Some subsurface notes from a week of diving
Lubomir I. Ivanov
neolit123 at gmail.com
Mon Mar 17 13:26:19 PDT 2014
On 17 March 2014 21:28, Thiago Macieira <thiago at macieira.org> wrote:
> Em seg 17 mar 2014, às 11:12:31, Linus Torvalds escreveu:
>> The compiler is allowed to assume that the *result* of the arithmetic is
>> not NULL, because pointer arithmetic is only well-defined if it stays
>> within an object, and that explains the offsetof thing you point to (since
>> that very much uses the result). Even then, a compiler that actually
>> miscompiles the traditional format is just crap.
>
> Indeed:
>
> struct D { int i; int j; };
> int f(struct D *d)
> {
> int *p = &d->j;
perfectly valid for d == NULL, even if not mentioned in the standard
and i seriously doubt it is.
the pointer d is just an address with a type, where j is just an
offset from that address based on the type (struct declaration).

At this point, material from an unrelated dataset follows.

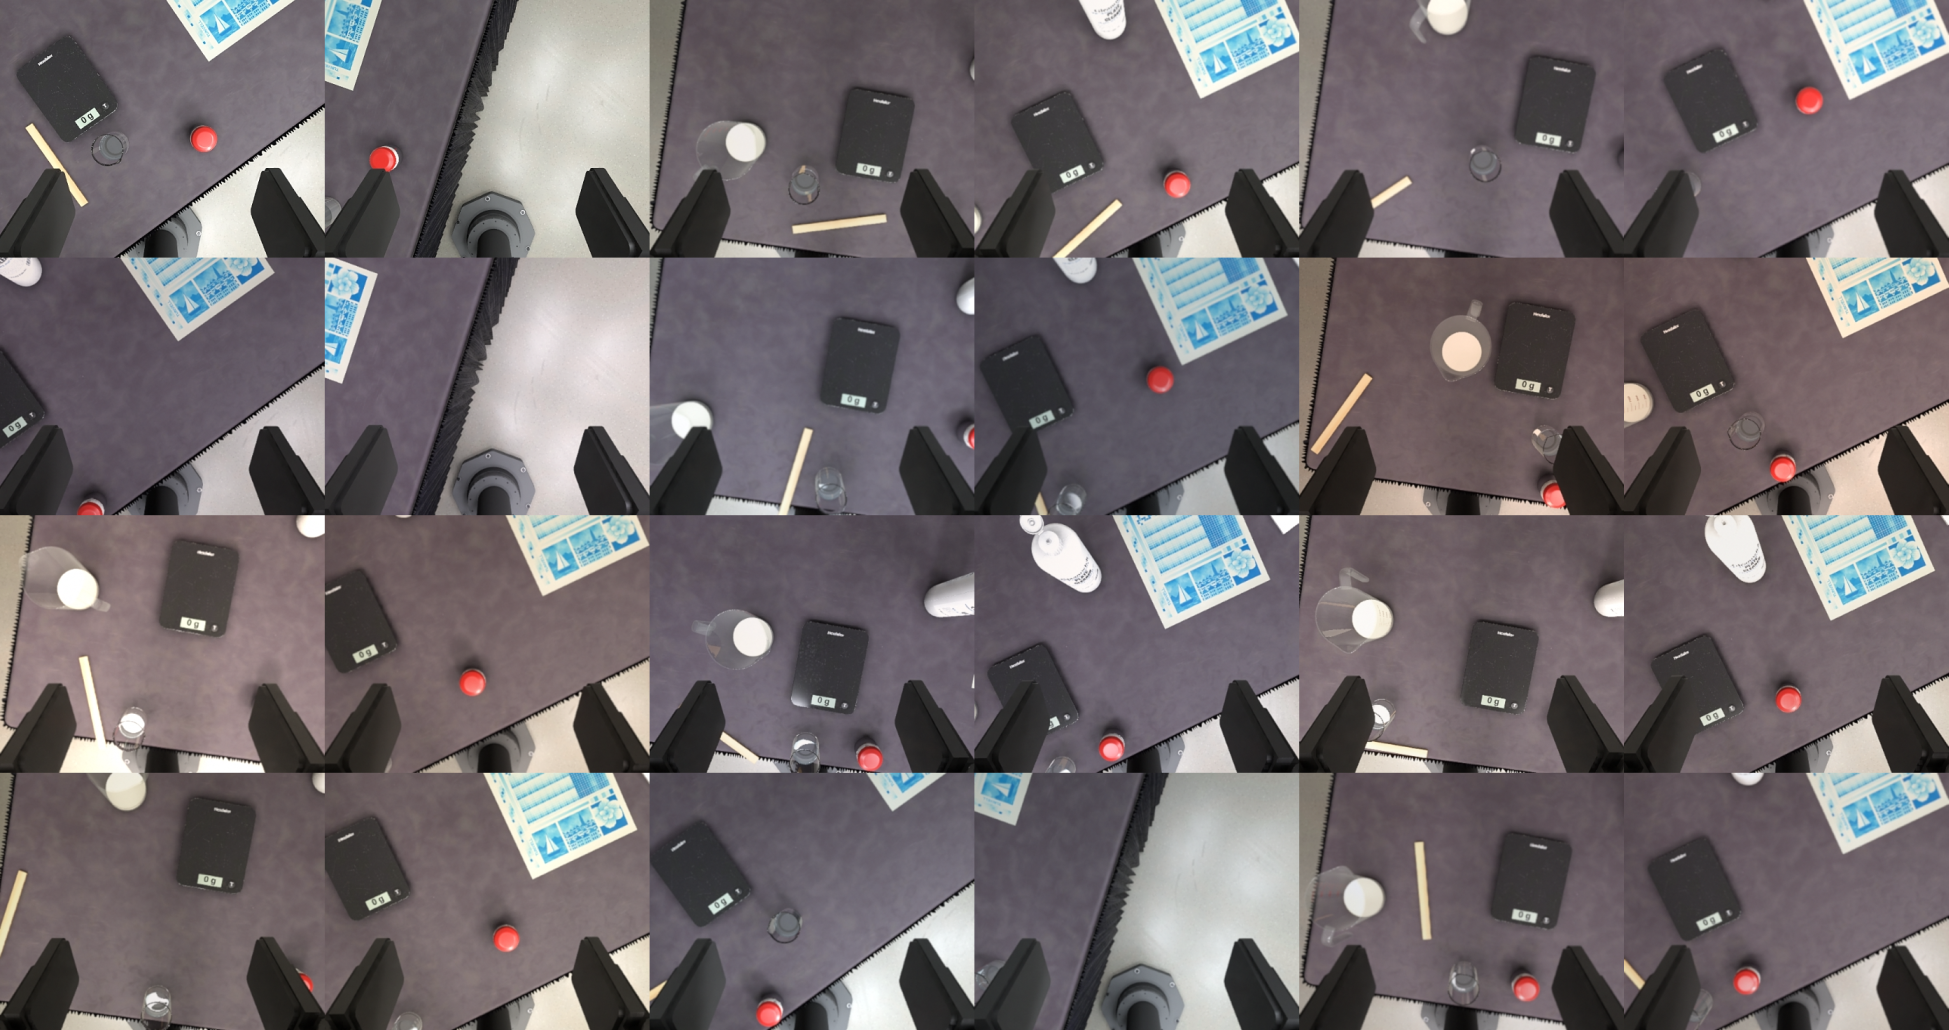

the compiler has the offsets for a struct declarations in memory while
dealing with a source file and each time that struct type is
encountered it can potentially just geberate ADD instructions, e.g:
addl $4, %eax
where %eax previously holds the d argument, %eax now holds the address of j
C compilers do not check if &d is NULL, to my knowledge.
if it's the other way around it would basically limit the language,
because one can still do pointer arithmetic with *p even if equal to
0x4.
prone to programmer errors? yes.
> if (!p)
> return -1;
> return *p;
> }
>
> Clang 3.4 removes the check for !p. ICC 14.0 and GCC 4.9 don't.
>
quite bogus; i don't see why clang removes the check for !p.
if d is NULL then p cannot be NULL, because j it's not the first
element in the struct and it would be 0x4 or (&d + offset).
if (return *p;) is reached that's a definitive SIGSEGV later, because
that memory won't be accessible.
in that matter:
&some_func()->j
is also valid where some_func() returns (struct *D), but if the
address of the pointer is NULL:
&some_func()->j will still evaluate to 0x4.